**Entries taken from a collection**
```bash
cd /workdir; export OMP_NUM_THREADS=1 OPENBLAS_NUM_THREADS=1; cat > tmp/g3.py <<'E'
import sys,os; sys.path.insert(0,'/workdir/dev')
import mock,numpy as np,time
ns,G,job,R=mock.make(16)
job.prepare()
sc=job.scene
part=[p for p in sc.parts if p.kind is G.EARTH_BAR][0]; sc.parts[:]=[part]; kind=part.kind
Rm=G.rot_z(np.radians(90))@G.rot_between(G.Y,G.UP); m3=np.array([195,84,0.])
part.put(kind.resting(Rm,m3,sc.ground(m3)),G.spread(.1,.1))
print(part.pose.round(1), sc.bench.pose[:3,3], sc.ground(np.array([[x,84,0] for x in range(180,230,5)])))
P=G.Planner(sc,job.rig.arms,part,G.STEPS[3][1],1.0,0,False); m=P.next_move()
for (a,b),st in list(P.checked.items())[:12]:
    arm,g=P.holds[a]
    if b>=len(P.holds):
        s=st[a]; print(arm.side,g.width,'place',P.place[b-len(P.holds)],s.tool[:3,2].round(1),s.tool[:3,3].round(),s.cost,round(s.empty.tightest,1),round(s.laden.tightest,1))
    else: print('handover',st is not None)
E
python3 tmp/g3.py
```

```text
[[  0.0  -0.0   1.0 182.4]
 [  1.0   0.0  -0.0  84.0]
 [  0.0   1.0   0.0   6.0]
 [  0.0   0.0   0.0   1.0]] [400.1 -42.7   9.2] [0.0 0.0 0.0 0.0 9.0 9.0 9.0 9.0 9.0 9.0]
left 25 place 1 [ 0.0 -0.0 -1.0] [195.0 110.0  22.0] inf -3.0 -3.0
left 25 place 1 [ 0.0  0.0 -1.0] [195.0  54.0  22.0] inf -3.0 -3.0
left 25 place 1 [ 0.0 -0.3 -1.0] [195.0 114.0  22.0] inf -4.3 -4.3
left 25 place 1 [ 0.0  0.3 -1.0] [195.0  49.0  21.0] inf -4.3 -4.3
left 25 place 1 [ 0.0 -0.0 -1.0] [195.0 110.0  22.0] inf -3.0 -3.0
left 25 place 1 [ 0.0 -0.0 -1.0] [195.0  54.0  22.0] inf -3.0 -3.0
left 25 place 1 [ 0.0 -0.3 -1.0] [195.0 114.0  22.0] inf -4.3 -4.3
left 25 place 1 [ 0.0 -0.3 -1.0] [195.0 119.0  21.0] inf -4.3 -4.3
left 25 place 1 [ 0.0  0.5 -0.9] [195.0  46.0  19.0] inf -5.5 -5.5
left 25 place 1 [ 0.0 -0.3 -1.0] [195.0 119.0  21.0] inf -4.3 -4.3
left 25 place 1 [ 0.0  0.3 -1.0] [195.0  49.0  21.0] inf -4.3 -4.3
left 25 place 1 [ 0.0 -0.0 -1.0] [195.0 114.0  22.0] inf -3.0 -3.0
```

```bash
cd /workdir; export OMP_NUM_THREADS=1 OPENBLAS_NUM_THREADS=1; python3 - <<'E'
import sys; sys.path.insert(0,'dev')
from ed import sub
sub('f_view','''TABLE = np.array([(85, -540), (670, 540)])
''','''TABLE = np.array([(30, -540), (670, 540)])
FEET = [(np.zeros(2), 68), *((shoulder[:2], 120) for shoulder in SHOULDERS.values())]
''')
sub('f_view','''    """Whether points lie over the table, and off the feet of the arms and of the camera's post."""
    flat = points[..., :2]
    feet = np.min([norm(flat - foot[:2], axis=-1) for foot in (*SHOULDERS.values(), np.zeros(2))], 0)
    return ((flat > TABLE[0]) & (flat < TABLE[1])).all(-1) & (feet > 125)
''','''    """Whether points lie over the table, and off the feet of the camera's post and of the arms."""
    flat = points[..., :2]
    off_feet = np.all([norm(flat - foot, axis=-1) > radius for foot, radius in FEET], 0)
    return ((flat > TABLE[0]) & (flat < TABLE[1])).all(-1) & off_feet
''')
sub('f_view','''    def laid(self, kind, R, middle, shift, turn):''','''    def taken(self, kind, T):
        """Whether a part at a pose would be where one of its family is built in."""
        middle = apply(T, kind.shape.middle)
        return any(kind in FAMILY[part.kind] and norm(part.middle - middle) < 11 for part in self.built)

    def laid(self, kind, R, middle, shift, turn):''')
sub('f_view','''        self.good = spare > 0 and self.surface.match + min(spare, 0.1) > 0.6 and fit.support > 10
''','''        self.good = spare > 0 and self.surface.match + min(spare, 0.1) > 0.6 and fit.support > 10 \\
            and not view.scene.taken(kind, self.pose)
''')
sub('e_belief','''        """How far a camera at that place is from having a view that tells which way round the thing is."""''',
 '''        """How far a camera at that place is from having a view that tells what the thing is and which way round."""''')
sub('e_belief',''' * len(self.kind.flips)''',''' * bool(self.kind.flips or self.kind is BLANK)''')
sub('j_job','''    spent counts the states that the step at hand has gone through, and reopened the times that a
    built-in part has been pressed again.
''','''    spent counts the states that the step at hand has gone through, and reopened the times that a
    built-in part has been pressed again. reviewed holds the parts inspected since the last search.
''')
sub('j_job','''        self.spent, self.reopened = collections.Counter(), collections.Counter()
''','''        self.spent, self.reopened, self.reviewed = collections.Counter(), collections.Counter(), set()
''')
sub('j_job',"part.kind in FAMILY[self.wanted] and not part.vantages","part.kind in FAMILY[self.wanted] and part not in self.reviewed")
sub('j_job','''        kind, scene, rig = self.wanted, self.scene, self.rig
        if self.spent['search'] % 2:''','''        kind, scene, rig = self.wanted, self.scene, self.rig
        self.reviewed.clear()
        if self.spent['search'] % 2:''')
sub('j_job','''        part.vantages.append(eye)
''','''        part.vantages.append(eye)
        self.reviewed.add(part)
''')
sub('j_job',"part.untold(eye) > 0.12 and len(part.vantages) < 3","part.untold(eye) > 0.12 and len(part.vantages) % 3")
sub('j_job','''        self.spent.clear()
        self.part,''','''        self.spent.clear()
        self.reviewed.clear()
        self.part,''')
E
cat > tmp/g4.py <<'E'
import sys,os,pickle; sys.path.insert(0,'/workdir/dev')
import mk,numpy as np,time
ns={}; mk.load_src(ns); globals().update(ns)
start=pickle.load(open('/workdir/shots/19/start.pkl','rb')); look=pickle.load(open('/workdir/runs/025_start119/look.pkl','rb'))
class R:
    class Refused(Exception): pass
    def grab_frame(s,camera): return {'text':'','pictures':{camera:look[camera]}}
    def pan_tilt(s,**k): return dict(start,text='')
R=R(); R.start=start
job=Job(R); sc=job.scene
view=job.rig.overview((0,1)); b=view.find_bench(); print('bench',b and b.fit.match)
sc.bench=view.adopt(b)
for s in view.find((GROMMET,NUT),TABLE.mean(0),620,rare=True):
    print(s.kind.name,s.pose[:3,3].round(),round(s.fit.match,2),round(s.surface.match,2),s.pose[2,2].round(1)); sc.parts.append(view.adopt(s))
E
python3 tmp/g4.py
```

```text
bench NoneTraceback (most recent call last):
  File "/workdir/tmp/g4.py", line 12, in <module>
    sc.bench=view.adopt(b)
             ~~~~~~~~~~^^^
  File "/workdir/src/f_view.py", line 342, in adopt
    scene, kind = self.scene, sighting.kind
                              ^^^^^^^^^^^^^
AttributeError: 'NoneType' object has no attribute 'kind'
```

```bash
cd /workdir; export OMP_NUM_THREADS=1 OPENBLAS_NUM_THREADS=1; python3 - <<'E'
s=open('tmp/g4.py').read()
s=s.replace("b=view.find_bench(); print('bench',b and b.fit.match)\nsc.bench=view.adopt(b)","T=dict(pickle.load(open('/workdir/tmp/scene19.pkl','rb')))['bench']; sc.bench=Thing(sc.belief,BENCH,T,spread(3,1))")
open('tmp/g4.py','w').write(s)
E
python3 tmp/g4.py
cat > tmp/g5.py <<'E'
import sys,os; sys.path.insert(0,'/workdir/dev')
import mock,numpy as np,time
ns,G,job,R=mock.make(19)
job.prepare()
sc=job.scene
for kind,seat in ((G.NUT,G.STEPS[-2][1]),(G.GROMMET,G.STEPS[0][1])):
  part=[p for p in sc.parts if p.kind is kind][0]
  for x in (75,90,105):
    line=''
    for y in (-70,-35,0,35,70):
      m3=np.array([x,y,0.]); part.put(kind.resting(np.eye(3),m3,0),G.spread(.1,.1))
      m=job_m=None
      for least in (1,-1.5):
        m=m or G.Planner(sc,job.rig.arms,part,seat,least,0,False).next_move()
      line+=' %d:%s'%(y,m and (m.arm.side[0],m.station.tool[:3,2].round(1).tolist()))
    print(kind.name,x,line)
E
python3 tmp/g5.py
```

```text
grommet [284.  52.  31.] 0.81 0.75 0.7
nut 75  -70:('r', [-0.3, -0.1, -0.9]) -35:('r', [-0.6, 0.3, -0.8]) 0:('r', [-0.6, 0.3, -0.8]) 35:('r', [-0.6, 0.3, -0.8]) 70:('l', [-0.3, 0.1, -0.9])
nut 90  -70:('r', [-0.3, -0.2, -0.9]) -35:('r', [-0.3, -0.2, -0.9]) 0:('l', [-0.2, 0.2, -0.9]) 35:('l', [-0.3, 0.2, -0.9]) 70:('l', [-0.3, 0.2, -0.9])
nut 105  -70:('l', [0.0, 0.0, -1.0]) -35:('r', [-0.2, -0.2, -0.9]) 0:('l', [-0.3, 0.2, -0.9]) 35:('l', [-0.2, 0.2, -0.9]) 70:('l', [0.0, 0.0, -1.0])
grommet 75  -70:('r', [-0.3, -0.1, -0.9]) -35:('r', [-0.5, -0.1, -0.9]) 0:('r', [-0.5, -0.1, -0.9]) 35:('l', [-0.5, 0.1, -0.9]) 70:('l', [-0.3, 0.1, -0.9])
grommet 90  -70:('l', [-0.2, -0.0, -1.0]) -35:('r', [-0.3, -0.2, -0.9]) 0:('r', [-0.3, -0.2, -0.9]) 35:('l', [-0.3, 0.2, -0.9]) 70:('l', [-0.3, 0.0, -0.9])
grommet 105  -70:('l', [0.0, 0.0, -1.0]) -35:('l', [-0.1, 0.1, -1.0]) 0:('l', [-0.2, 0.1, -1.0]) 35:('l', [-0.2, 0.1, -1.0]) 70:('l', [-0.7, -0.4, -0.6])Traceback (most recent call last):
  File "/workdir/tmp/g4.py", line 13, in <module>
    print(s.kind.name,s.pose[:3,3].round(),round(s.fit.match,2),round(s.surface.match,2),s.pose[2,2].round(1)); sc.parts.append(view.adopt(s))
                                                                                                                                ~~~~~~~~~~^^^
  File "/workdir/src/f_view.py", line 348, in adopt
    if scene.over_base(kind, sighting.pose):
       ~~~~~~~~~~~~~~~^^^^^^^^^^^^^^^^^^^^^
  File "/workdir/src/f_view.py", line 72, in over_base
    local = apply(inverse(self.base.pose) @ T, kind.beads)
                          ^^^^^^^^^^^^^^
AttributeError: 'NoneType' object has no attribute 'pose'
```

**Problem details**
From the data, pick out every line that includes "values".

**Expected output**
FEET = [(np.zeros(2), 68), *((shoulder[:2], 120) for shoulder in SHOULDERS.values())]
    feet = np.min([norm(flat - foot[:2], axis=-1) for foot in (*SHOULDERS.values(), np.zeros(2))], 0)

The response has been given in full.